Stabilisation scenarios illustrate implied rates of CO₂ emission that would arrive at various stable CO₂ concentration levels. These have been projected using a similar methodology to that applied in the analysis of emissions scenarios. The WRE trajectories follow CO₂ concentrations consistent with the IS92a scenario beginning in 1990 and branch off to reach constant CO₂ concentrations of 450, 550, 650, 750 and 1,000 ppm (Wigley et al., 1996). The rationale for various alternative time trajectories and stabilisation levels is discussed in Chapter 2 of the IPCC WGIII Third Assessment Report (Morita et al., 2001). Differences in emissions pathways for different time trajectories leading to a certain stabilisation target (e.g., S versus WRE profiles) are discussed in Schimel et al., (1997). Here, we have calculated emissions for one set of emission profiles to illustrate differences in implied emissions that arise from updating models since the SAR.

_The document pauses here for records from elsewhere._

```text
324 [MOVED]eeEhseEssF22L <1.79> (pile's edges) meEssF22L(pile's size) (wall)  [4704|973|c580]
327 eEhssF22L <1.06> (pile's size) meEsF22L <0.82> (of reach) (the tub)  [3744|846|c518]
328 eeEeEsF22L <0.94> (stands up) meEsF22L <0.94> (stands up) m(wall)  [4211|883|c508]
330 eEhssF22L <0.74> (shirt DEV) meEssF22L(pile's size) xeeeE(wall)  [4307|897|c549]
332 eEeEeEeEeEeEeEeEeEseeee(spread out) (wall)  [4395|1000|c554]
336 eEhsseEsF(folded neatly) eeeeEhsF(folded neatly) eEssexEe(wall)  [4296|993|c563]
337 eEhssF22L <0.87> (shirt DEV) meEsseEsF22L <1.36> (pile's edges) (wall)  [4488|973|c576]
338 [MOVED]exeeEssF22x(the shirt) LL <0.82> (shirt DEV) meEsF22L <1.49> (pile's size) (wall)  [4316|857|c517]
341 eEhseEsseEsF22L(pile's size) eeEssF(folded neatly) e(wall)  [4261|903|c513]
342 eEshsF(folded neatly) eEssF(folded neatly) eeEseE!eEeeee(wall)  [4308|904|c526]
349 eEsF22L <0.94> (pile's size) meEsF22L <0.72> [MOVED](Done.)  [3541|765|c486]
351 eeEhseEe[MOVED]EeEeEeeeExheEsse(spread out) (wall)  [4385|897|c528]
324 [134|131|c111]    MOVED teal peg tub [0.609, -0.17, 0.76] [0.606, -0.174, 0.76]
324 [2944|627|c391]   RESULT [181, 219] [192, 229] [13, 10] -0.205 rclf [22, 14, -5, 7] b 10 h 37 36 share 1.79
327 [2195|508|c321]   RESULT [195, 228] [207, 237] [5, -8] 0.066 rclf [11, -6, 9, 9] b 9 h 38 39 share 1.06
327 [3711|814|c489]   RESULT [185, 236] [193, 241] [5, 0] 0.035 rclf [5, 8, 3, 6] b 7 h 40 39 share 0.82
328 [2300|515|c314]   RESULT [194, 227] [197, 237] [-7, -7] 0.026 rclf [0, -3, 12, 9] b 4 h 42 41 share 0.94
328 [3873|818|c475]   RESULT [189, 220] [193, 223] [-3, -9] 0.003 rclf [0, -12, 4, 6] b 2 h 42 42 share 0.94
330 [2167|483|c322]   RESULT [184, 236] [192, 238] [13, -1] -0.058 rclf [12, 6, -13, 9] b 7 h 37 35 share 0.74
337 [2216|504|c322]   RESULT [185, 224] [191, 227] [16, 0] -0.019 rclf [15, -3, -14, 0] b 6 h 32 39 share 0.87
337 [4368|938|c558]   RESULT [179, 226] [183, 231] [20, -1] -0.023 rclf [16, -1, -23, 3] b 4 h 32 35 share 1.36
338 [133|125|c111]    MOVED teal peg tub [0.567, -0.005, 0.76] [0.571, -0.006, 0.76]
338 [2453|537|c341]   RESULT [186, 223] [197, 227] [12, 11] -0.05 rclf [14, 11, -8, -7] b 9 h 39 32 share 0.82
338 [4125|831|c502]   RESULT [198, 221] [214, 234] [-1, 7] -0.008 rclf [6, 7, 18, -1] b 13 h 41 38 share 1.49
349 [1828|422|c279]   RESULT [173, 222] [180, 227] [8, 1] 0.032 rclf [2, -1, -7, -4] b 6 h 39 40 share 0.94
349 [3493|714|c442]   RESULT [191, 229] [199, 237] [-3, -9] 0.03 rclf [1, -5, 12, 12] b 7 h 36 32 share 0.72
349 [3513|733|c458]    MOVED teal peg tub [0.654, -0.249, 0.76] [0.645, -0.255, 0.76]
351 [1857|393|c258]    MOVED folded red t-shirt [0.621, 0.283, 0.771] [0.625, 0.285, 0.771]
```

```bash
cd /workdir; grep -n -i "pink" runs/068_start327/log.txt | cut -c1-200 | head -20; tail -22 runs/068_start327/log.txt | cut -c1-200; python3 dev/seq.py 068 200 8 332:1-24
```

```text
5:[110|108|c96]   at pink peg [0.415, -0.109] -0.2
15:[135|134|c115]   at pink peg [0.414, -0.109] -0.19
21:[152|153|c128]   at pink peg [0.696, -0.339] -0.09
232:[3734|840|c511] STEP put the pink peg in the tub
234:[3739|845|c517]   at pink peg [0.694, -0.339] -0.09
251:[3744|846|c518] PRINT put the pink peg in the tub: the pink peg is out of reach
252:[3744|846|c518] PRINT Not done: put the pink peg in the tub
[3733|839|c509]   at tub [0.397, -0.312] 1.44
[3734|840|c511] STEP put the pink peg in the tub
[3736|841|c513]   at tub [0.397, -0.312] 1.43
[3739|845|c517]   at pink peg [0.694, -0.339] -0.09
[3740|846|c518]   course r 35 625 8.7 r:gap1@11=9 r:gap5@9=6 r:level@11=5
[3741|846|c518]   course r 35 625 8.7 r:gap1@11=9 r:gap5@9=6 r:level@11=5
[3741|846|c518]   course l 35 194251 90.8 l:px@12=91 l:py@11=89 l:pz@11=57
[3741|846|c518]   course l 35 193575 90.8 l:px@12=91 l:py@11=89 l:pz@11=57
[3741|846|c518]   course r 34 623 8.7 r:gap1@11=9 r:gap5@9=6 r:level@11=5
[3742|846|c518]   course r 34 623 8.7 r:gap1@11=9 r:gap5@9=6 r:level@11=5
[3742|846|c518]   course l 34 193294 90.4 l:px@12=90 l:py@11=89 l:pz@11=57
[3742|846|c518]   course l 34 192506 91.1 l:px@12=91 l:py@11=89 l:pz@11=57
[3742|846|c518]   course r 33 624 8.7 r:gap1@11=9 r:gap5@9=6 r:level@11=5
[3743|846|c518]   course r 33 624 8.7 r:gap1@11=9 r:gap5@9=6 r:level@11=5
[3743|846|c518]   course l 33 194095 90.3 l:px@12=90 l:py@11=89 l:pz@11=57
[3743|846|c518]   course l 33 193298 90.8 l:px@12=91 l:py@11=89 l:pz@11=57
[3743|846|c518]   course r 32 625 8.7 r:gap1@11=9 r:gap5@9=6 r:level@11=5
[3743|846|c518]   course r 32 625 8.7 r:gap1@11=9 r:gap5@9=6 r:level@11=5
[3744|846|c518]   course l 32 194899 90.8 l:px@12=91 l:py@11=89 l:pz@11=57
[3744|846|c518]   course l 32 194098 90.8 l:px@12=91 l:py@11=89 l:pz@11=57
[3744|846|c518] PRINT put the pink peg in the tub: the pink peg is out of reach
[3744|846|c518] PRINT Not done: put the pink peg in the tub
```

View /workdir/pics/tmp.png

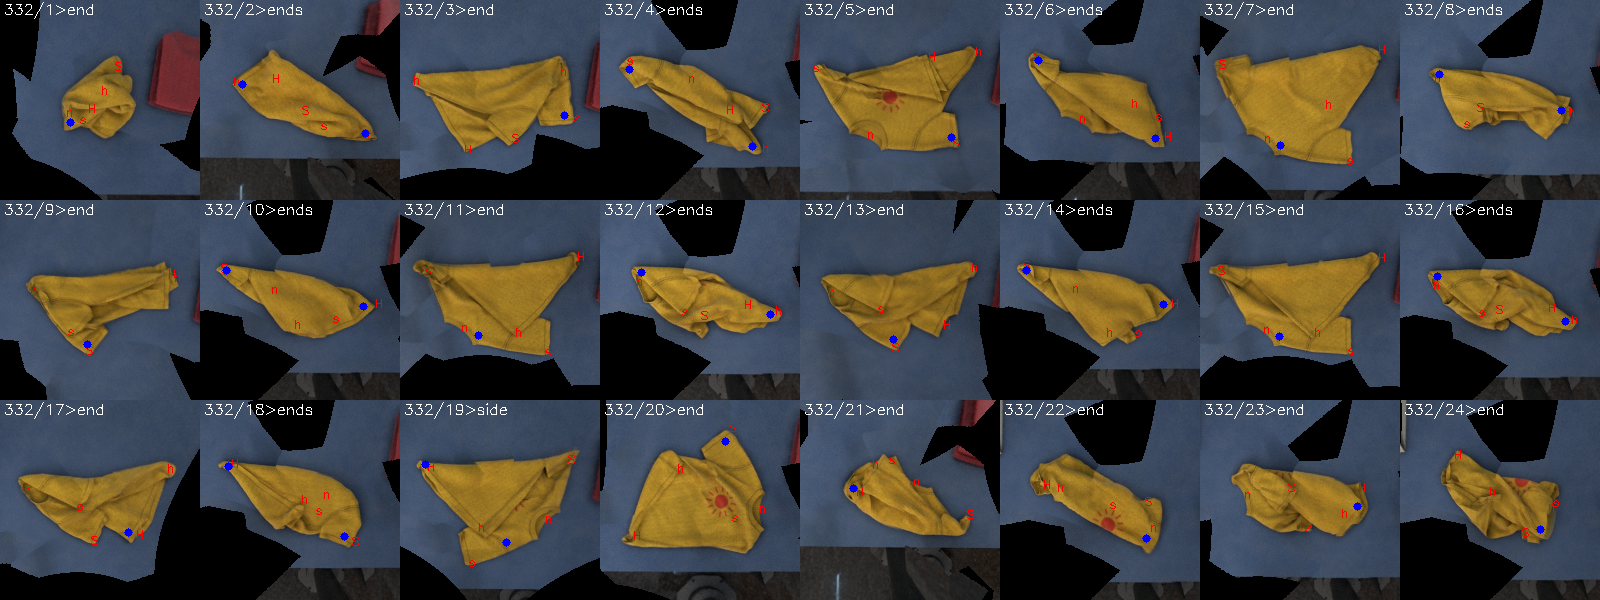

As in Section 3.7.3.2, the models were initialised up to present. Then anthropogenic emissions for the prescribed CO₂ stabilization profiles were calculated; deduced emissions equal the change in modeled ocean and terrestrial carbon inventories plus the prescribed change in atmospheric CO₂ content. To estimate the strength of carbon cycle-climate feedbacks, global temperature (ISAM) and changes in the fields of temperature, precipitation and cloud cover (Bern-CC) were projected from CO₂ radiative forcing only, neglecting effects of other greenhouse gases and aerosols which are not specified in the WRE profiles. The results for the reference cases are not substantially different from those presented in the SAR (Figure 3.13). However, the range based on alternative model parametrizations is larger than presented in the SAR, mainly due to the range of simulated terrestrial CO₂ uptake. CO₂ stabilisation at 450, 650 or 1,000ppm would require global anthropogenic CO₂ emissions to drop below 1990 levels, within a few decades, about a century, or about two centuries, respectively.

In all cases, once CO₂ concentration becomes constant, the implied anthropogenic emission declines steadily. This result was expected. It highlights the fact that to maintain a constant future CO₂ concentration, anthropogenic CO₂ emissions would ultimately have to be reduced to the level of persistent natural sinks. Persistent terrestrial sinks are not well quantified; peatlands may be a candidate, but the gradual rise in atmospheric CO₂ concentration during the present interglacial (Figure 3.2) argues against any such sink. Estimates of current uptake by peatlands are <0.1 PgC/yr (Clymo et al., 1998). Mixing of ocean DIC between surface and deep waters should continue to produce ocean uptake for several centuries after an input of anthropogenic atmospheric CO₂ (Siegenthaler and Oeschger, 1978; Maier-Reimer and Hasselmann, 1987; Sarmiento et al., 1992). This mixing is the main reason for continued uptake (and therefore positive calculated emissions) after stabilisation. However, the main, known natural sink expected to persist longer than a few centuries is that due to dissolution of CaCO₃ in ocean sediments, which increases ocean alkalinity and thereby allows additional CO₂ to dissolve in the ocean. For CO₂ concentrations about 1,000 ppm, this sink is estimated to be smaller than about -0.1 PgC/yr (Archer et al., 1998). Thus, for any significant CO₂ emissions to persist over centuries without continuing to increase atmospheric CO₂ would require some method of producing an artificial carbon sink.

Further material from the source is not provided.